The African-born economist has written four bestselling books, including Dead Aid, which Bill Gates described as “promoting evil.” In her new book about corporate boards, Dambisa uses her experience with global corporations to explore how they can better meet society’s demands. And she explains to Steve why, even as a Harvard and Oxford-educated economist, her goal in life might sound “a little bit like a Miss America pageant.”
Levitt rarely interviews advocates, but the founder of the Good Food Institute is different. Once an outspoken — and sometimes outlandish — animal-rights activist, Bruce has come to believe that market-driven innovation and scientific advancement are the best ways to reduce global meat consumption. Steve and Bruce talk about the negative externalities of factory-farmed meat, and why Bruce gave up antics like streaking at Buckingham Palace.

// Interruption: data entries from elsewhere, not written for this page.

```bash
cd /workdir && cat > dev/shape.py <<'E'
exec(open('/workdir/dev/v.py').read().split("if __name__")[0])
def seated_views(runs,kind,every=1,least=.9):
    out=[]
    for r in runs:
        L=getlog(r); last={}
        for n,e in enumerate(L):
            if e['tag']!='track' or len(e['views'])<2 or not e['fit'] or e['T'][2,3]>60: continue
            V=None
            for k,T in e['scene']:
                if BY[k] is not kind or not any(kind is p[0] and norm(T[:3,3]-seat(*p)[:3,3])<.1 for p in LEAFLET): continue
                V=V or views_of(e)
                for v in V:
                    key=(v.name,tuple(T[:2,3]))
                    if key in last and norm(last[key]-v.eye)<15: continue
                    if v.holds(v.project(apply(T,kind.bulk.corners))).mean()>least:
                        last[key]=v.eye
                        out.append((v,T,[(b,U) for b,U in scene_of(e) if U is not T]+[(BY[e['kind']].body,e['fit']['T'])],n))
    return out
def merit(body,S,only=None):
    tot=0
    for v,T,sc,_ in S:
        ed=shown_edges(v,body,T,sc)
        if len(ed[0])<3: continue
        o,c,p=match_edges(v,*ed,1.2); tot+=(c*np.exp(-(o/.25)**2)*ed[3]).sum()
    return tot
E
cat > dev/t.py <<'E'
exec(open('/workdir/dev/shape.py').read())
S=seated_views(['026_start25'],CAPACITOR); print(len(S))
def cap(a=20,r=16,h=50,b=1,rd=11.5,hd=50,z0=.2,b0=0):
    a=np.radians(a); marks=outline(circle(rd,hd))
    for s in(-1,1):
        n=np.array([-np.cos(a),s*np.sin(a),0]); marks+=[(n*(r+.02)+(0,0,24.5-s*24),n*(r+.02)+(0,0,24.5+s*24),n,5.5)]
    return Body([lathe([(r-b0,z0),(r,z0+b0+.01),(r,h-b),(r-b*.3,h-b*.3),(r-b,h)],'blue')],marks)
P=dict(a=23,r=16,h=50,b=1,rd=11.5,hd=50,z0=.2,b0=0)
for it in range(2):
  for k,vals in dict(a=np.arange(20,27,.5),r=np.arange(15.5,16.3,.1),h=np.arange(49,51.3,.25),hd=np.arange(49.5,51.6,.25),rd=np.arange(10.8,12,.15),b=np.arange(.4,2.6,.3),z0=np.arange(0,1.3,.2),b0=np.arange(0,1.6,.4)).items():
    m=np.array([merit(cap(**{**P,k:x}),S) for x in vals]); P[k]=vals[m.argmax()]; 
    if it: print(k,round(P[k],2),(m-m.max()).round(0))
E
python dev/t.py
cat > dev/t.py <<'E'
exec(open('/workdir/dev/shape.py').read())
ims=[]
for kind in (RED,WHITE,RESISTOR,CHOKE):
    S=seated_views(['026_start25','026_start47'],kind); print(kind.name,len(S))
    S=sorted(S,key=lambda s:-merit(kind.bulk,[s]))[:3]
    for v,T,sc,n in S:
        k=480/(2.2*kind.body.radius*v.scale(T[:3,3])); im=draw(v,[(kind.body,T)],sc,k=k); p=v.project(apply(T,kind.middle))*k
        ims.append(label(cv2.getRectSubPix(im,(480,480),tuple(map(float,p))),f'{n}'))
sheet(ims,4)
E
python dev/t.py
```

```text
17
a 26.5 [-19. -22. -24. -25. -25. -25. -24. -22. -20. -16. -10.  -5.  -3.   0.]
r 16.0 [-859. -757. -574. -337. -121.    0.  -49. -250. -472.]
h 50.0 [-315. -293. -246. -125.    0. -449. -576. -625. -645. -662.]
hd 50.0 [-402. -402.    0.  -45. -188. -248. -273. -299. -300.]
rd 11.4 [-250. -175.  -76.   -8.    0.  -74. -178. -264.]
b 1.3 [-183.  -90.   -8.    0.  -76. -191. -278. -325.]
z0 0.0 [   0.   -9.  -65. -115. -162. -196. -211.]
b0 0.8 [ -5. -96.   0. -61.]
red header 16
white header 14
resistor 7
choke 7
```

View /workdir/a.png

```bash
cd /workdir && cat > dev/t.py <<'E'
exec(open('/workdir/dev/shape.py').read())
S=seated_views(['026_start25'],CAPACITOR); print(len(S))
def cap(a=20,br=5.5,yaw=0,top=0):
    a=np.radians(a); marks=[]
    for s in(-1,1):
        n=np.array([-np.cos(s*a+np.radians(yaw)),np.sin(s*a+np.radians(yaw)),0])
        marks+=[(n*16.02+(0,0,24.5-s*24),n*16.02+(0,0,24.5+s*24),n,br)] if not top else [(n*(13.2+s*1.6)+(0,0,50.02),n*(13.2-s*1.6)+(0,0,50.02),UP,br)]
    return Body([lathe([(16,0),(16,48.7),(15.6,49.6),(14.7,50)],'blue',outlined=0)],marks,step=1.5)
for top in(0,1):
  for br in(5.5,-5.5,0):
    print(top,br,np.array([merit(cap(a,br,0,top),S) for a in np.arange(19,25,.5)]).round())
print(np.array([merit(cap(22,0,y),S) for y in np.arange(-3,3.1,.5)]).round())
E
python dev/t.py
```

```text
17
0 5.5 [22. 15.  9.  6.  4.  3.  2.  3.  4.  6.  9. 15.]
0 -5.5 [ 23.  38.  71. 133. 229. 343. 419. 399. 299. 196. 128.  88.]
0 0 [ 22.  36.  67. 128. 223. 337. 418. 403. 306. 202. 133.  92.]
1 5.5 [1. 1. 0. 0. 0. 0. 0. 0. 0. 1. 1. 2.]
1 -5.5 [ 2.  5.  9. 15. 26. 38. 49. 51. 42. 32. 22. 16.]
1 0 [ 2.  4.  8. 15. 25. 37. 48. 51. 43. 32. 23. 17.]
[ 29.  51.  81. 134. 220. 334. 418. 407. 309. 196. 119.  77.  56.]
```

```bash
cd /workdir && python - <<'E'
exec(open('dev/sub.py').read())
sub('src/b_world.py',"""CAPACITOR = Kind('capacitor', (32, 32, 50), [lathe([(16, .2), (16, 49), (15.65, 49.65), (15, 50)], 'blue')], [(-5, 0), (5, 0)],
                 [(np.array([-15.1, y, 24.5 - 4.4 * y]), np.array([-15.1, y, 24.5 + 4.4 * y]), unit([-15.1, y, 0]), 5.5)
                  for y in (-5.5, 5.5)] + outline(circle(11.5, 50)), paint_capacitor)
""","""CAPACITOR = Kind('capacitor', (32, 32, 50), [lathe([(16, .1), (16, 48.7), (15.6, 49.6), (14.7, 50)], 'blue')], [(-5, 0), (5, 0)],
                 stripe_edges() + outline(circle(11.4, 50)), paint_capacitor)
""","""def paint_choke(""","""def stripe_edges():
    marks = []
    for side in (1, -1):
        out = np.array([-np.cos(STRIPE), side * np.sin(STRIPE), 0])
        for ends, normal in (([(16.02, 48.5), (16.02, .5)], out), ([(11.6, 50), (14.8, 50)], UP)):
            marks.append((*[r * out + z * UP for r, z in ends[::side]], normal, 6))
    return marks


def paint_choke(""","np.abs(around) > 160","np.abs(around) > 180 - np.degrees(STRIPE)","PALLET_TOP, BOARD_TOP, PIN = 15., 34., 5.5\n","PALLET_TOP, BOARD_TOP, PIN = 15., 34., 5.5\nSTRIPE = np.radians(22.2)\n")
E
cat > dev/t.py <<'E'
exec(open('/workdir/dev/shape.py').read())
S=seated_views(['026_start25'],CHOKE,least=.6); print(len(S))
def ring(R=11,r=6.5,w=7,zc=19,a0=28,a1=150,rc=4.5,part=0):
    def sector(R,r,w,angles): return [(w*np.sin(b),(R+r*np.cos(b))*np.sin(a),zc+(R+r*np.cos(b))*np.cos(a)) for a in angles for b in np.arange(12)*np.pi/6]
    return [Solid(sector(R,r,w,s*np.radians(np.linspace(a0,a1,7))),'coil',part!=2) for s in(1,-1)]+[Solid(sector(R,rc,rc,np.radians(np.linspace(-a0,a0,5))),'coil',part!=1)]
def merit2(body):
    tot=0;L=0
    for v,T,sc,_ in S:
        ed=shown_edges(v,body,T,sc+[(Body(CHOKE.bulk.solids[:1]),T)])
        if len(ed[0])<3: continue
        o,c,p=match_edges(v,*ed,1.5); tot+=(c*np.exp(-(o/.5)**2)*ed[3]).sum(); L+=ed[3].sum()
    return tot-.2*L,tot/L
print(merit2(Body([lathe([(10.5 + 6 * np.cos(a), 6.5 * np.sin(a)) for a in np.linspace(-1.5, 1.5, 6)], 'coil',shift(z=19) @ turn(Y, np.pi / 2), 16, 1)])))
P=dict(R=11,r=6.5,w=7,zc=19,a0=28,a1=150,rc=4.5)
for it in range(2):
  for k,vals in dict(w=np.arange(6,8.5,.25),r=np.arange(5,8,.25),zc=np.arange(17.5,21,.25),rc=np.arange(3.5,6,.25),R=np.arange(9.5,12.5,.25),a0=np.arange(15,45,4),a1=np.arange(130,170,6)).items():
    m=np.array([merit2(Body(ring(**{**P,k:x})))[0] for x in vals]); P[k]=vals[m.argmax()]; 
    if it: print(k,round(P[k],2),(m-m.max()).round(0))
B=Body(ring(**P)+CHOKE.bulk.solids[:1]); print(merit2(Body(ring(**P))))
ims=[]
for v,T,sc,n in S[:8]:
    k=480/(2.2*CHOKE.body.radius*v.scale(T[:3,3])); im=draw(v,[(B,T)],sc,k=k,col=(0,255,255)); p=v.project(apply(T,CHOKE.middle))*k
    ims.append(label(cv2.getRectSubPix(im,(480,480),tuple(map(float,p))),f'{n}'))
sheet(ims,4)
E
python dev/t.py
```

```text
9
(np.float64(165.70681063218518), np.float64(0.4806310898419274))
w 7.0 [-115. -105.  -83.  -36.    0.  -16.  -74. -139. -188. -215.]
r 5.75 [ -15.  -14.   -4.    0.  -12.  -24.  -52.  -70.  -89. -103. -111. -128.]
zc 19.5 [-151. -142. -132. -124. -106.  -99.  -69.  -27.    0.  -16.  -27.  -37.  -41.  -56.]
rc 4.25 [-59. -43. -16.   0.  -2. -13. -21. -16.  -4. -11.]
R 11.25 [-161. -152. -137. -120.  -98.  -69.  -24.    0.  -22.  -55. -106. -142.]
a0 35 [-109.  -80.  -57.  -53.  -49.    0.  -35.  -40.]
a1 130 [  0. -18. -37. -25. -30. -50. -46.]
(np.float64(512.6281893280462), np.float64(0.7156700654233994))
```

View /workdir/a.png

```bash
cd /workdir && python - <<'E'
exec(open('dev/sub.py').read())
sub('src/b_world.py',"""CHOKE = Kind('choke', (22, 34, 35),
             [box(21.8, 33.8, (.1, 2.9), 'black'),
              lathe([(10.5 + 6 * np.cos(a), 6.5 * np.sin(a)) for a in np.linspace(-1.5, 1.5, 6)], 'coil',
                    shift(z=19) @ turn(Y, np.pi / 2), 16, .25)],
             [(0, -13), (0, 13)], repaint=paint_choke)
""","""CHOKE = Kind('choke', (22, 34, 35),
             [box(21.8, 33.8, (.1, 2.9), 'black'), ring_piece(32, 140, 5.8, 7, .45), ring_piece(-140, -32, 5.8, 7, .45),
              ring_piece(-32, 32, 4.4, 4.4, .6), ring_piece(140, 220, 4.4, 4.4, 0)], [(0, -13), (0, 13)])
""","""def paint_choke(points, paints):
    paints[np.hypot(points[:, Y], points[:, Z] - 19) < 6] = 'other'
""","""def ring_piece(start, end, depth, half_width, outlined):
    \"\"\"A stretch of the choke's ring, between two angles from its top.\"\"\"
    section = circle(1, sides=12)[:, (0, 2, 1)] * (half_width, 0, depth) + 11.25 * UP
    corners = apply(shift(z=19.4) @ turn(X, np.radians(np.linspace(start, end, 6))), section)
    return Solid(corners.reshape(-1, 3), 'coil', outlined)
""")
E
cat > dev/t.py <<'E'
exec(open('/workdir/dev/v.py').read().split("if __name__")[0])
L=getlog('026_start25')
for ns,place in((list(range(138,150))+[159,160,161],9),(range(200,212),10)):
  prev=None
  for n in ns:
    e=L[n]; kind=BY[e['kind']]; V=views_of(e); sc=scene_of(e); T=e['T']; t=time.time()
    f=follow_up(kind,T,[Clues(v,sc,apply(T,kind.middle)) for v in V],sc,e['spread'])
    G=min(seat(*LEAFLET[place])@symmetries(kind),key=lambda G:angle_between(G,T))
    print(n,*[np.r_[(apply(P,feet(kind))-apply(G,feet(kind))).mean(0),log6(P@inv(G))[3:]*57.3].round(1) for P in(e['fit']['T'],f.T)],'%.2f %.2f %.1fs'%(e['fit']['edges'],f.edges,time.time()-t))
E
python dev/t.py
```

As a neuroscientist and psychology professor at Columbia University who studies the immediate and long-term effects of illicit substances, Carl Hart believes that all drugs — including heroin, methamphetamines, and cocaine — should be legalized. Steve talks to Carl about his new book, Drug Use for Grown-Ups, and Carl tells Steve why decriminalizing drugs is as American as apple pie.
Nobel laureate, bestselling author, and groundbreaking psychologist Daniel Kahneman is also a friend and former business partner of Steve’s. In discussing Danny’s new book Noise: A Flaw in Human Judgment, the two spar over inconsistencies in criminal sentencing and Danny tells Steve that “Your attitude is unusual” — no surprise there.
He’s one of the world’s leading competitors, having won four U.S. memory tournaments and holding the record for most names memorized in 15 minutes (235!). But Nelson Dellis claims he was born with an average memory and that anyone can learn his tricks. Steve gives Nelson’s techniques a shot, without much hope — and is surprised by the result.
He’s a cognitive neuroscientist and philosopher who has written five best-selling books. Sam Harris also hosts the Making Sense podcast and helps people discover meditation through his Waking Up app. Sam explains to Steve how to become spiritual as a skeptic and commit to never lying again.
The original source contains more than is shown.